Asked whether such a war could spread beyond the Middle East, Dr Borck was less convinced.
He said: “I’m not sure about that. I think I could I could see a regional war that involves some external actors, primarily the United States or anyone else that wants to support Israel.
“What I don’t see right now, is any external power, actively supporting a kind of Iranian coalition – the sort of scenario where Russia or China come in behind Iran.
“I don’t think that’s realistic, I don’t think Russia or China would have enough interest because Iran is not important enough to them.”
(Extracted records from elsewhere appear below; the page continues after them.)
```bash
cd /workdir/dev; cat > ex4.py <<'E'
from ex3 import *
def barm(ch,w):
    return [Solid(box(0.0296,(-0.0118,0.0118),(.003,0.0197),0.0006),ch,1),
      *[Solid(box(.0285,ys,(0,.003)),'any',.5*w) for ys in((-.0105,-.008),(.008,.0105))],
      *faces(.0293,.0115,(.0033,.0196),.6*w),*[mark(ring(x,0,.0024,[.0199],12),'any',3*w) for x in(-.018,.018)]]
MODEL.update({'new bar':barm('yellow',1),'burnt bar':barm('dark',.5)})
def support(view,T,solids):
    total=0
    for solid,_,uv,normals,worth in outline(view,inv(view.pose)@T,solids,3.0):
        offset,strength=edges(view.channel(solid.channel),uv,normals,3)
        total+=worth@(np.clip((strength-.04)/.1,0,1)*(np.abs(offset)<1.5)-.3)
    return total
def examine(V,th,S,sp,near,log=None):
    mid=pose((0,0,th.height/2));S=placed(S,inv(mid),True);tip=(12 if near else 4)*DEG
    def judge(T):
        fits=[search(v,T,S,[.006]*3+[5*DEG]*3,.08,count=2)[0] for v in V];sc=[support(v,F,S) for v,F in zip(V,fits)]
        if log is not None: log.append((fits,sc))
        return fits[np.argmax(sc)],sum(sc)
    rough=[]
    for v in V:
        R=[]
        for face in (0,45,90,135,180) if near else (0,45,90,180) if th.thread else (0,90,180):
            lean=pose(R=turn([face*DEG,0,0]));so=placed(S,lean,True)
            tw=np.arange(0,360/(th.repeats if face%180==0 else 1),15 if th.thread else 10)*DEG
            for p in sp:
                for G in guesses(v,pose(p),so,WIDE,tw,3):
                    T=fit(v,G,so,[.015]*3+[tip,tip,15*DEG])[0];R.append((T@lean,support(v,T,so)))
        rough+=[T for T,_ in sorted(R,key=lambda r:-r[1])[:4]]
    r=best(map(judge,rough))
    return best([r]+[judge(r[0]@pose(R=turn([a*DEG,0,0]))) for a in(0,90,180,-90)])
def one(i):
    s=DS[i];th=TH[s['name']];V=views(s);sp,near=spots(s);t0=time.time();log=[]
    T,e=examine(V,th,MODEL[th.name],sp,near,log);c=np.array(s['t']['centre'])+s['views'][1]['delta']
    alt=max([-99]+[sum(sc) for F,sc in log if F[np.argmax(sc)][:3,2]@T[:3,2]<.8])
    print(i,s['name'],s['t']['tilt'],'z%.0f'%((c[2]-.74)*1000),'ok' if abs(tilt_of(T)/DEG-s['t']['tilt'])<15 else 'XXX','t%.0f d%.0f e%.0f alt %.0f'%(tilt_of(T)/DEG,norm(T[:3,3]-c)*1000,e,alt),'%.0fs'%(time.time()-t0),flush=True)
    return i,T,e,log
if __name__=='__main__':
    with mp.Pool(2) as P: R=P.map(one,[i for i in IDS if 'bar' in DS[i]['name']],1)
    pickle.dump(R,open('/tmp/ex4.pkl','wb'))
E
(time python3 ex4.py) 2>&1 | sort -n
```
Equally, Israel, while widely believed to have nuclear weapons, adhered to a strict “no-first use” doctrine meaning it would highly unlikely to use them, Dr Borck pointed out.
He said: “I think the whole notion of a nuclear escalation risk again, is going too far.
“Nevertheless, this is without doubt a really dangerous conflict, there’s no two ways about it and that is why the whole world is currently paying attention.
“Israel has the by far, the most capable, well equipped, battle-tested military in the Middle East. I think that can be said, it does not really have peer-competitors in the Middle East.
“But the really complicated thing is that it’s quite hard to compare, pound for pound if you will, the Israeli military with what Iran has.
“Because Iran has some conventional forces. But what makes Iran ‘special’ and something of a wildcard is its irregular warfare capacity, and its partners or proxies, these armed non-state actors, Hezbollah, militias in Iraq, Syria.
“They’re not necessarily part of the Iranians that have a chain of command, strictly speaking, but they’re clearly partners of Iran. And that is that makes it more complicated to compare.”